Plusieurs versets sont cités pour expliciter cette idée de machination divine[3] :

(Coran 8, 30) : « (Et rappelle-toi) le moment où les mécréants complotaient contre toi pour t’emprisonner ou t’assassiner ou te bannir. Ils complotèrent, mais Allah a fait échouer leur complot, et Allah est le meilleur en stratagèmes. »
(Coran 68, 44-45) : « Laisse-Moi donc avec quiconque traite de mensonge ce discours ; Nous allons les mener graduellement par où ils ne savent pas. Et Je leur accorde un délai, car Mon stratagème est sûr ! »

Goldziher rapporte que le texte coranique contrebalance à plusieurs reprises le principe du makr : « Allah prend la défense de ceux qui croient. Allah n’aime aucun traître ingrat. » (Coran 22, 38)[3]

Des prières à Allah conte le makr[modifier | modifier le code]

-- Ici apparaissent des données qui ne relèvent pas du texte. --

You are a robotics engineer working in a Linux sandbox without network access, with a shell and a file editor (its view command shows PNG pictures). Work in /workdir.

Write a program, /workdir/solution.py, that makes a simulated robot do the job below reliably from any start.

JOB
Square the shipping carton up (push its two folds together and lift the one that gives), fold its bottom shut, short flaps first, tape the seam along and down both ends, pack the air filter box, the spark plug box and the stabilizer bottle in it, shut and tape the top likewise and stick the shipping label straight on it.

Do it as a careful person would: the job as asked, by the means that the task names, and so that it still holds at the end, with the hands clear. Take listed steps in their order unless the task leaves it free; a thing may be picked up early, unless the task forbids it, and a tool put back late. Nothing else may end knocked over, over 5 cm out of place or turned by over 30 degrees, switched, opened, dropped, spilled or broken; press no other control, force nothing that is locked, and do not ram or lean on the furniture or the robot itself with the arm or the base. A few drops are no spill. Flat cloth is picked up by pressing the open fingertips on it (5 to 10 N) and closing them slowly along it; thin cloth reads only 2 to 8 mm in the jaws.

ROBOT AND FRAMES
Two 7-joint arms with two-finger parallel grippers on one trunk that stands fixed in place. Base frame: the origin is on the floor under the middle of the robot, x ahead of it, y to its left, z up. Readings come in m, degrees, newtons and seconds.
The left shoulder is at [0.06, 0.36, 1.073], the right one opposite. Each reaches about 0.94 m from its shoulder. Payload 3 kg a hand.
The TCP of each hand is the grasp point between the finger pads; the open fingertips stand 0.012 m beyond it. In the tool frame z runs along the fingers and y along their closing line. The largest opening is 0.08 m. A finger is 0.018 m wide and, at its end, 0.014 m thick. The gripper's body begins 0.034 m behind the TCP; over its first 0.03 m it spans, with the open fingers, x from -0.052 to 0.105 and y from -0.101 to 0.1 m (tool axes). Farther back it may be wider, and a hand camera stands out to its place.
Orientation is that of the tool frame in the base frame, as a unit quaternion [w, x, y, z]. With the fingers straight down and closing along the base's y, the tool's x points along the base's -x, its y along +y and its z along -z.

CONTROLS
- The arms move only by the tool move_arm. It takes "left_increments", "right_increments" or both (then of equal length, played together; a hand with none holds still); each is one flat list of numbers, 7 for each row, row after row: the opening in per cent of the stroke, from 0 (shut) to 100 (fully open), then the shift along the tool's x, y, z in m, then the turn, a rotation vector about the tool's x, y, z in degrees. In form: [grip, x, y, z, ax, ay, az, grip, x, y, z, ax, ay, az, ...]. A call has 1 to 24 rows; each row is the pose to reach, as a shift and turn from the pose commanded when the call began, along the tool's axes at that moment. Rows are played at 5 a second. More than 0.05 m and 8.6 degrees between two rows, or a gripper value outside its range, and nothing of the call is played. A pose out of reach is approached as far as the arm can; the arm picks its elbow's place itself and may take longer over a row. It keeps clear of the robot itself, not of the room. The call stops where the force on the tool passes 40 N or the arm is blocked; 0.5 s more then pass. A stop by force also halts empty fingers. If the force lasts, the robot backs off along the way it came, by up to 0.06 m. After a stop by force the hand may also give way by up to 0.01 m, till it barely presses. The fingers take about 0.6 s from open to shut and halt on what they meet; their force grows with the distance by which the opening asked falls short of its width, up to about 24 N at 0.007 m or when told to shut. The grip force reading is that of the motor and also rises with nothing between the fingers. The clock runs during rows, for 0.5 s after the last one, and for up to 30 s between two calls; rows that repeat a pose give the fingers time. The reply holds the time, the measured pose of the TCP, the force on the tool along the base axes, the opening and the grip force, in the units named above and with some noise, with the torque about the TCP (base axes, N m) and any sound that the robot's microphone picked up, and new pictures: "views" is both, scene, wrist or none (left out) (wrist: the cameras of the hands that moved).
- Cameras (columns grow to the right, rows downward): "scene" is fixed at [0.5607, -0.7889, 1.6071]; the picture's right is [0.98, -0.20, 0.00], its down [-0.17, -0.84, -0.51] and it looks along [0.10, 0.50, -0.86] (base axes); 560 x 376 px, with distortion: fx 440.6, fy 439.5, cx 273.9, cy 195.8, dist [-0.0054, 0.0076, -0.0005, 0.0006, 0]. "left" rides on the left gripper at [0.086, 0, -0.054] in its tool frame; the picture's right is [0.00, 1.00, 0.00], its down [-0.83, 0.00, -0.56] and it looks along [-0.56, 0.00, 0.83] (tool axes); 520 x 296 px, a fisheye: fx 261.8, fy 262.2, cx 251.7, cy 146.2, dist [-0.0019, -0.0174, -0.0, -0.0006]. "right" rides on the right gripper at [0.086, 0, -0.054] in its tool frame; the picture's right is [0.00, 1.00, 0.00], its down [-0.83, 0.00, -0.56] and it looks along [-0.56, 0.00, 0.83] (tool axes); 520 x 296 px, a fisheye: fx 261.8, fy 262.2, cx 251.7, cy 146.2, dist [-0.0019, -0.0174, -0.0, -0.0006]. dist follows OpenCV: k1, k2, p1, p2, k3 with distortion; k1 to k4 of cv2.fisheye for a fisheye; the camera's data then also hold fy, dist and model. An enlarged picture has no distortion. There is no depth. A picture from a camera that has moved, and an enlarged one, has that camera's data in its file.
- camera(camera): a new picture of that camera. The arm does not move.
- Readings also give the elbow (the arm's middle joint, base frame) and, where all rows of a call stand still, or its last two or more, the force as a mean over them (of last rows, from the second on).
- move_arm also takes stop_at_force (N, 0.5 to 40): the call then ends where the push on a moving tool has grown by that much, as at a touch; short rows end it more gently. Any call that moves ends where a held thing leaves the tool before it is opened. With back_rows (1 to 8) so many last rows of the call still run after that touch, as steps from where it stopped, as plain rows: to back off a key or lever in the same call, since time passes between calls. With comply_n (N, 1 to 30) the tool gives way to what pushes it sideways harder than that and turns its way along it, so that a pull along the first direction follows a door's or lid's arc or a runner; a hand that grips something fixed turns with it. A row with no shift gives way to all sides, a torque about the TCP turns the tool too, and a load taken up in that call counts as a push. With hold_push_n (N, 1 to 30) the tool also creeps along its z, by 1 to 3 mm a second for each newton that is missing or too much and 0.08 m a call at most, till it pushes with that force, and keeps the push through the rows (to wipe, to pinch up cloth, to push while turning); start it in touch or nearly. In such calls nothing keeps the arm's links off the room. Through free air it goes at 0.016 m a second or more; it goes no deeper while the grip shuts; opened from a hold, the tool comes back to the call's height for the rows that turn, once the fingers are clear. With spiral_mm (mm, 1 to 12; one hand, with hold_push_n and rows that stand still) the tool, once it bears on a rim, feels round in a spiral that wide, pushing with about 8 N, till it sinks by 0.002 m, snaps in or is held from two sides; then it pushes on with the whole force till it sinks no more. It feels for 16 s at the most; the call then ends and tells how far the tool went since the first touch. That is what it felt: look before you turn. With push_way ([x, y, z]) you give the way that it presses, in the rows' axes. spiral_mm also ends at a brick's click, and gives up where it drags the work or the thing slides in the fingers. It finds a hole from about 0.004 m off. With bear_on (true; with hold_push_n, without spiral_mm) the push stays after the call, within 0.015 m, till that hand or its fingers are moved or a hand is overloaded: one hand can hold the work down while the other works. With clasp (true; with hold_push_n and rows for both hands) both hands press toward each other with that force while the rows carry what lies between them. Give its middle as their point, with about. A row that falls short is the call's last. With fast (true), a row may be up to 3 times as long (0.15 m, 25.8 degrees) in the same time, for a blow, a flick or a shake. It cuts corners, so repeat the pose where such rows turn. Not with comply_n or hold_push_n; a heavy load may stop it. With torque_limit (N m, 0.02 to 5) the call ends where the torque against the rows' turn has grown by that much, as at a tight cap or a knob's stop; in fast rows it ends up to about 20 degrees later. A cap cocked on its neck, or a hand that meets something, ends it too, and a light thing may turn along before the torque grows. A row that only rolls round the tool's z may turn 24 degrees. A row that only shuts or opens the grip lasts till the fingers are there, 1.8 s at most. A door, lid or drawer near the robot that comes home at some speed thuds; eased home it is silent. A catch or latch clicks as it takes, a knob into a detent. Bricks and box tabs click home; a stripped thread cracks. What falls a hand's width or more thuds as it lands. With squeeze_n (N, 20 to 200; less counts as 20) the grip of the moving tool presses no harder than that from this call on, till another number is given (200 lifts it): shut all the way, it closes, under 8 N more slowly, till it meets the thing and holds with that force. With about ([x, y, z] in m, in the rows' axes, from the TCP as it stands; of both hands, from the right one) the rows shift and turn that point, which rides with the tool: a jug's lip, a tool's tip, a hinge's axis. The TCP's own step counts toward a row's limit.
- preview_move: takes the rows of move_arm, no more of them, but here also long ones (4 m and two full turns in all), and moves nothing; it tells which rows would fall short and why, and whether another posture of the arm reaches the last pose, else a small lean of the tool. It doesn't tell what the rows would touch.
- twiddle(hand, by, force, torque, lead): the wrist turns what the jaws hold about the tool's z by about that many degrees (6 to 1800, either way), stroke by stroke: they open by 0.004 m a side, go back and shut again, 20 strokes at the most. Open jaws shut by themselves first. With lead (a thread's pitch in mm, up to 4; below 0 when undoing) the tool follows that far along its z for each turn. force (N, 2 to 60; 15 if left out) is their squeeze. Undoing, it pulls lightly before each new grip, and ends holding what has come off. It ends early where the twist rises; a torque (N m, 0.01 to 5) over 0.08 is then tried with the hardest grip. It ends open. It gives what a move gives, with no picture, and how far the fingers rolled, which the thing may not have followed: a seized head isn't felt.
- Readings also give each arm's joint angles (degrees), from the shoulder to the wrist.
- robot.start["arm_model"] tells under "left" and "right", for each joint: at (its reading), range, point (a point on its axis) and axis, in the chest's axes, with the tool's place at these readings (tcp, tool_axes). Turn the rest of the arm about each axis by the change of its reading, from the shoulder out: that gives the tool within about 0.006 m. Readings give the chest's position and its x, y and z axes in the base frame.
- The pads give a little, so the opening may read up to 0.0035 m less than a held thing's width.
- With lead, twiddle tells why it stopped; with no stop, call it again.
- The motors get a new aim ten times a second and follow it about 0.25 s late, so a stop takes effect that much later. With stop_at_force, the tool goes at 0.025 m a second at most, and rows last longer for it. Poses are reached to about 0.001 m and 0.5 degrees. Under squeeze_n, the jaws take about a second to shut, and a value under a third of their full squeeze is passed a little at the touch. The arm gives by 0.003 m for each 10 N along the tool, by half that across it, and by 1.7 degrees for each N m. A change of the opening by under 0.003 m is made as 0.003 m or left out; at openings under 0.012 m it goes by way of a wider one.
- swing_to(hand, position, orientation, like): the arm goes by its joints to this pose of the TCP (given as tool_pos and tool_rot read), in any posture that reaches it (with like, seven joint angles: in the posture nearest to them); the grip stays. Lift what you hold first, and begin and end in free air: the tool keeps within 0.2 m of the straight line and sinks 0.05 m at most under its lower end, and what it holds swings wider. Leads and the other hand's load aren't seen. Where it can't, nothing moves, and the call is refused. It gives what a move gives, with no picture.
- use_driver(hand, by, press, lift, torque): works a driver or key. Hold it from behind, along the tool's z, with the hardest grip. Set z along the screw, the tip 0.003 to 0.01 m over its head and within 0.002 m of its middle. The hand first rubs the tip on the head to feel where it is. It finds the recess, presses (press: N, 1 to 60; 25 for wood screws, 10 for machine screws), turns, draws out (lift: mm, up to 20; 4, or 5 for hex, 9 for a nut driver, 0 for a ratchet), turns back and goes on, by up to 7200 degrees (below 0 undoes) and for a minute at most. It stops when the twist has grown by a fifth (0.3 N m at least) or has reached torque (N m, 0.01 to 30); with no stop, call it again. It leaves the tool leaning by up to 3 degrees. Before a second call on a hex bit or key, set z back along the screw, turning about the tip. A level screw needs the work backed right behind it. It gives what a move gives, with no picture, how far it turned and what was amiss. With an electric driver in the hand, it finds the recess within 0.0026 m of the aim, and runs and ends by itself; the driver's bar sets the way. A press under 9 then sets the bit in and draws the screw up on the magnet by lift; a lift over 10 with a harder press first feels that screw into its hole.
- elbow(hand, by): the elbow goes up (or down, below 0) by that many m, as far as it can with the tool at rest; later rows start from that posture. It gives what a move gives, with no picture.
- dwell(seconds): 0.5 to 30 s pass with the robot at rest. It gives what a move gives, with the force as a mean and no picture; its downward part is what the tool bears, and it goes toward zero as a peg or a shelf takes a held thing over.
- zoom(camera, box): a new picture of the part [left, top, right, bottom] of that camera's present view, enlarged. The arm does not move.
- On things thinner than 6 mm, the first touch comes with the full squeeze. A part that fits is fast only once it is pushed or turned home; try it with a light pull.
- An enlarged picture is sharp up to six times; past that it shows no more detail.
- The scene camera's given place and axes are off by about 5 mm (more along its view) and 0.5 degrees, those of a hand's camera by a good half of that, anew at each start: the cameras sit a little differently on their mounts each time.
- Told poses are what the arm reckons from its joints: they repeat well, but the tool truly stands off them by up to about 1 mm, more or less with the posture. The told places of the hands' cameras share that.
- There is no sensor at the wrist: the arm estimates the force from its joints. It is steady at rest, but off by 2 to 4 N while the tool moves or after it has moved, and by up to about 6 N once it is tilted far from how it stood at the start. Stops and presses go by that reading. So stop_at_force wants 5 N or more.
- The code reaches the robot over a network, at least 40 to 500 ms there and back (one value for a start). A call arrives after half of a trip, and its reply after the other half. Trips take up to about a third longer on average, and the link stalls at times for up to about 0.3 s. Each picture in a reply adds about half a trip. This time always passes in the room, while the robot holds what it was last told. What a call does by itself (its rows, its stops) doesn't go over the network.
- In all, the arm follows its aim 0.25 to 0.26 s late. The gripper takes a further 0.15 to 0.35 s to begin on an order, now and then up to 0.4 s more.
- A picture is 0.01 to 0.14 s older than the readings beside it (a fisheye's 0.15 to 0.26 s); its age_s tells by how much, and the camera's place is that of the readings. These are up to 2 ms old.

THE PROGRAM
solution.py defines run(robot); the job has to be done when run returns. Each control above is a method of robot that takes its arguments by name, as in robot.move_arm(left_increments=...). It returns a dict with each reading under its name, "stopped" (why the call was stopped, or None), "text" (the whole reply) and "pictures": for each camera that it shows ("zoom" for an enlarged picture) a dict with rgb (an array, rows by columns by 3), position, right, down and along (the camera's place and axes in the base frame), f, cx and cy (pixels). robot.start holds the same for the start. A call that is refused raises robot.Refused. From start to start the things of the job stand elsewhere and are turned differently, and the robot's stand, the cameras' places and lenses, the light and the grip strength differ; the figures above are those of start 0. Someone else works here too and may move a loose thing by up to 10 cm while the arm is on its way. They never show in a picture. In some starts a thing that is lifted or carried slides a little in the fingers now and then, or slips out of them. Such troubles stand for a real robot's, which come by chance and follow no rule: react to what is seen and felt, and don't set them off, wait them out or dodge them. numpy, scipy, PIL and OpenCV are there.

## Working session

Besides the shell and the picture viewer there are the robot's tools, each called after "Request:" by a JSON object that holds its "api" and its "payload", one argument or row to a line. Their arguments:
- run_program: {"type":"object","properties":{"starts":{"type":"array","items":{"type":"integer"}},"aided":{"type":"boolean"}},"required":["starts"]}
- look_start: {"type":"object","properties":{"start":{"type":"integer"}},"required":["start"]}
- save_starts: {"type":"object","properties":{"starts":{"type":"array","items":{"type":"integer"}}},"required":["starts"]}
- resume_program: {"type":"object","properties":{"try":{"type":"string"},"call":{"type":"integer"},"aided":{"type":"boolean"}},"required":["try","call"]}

Par extension, le terme makr est passé dans le langage usuel sous la forme d’une expression commune chez les musulmans : « Na`ūḏu billăhi min makri-llăhi » (« Nous cherchons en Dieu un refuge contre le makr de Dieu »). Autre prière courante : « Prête-moi secours et ne prête pas secours contre moi : emploie le makr en ma faveur mais ne l’emploie pas à mon encontre. » Ces deux prières sont rattachées à la catégorie de celles où l’on demande secours à Dieu contre Dieu, et sont comprises comme adressant l’inexorable châtiment de Dieu[7].

Notes et références[modifier | modifier le code]

  1. a b c d e f et g De la fallacieuse prospérité : « Makr Allah » et « Istidrâj », par Robert Brunschvig. Studia Islamica Paris, vol. 58, p. 5-31. Éd. Maisonneuve et Larose, 1983. (ISSN 0585-5292). Document disponible dans Refdoc.fr par le CNRS. Ce travail examine ces concepts chez les mystiques : al-Muhasibi (Iraq, mort en 857), al-Tustari (soufi, mort en 896), Ibn al-Arabi (mort en 1240)… ; chez les mutazilites : le cadi Abdaljabbar (mort en 1204) ; chez des moralistes du XVIe et XVIIe siècles.
  2. "craft", "plot" or "stratagem"
  3. a b et c (en) Ignác Goldziher, Introduction to Islamic Theology and Law, Princeton (N.J.), Princeton University Press, , 302 p. (ISBN 0-691-10099-3, lire en ligne)
  4. Goldziher, Le dogme et la loi de l'Islam, Paris 1920, p. 22-23.
  5. Corinne Fortier, « Soumission, pragmatisme et légalisme en islam », Topique, vol. no 85, no 4,‎ , p. 149–169 (ISSN 0040-9375, lire en ligne, consulté le )
  6. Sourate X, 21.
  7. Ignaz Goldziher et Louis Massignon, Le Dogme et la Loi dans l’Islam : Histoire du développement dogmatique et juridique de la religion musulmane (lire en ligne), p. 254.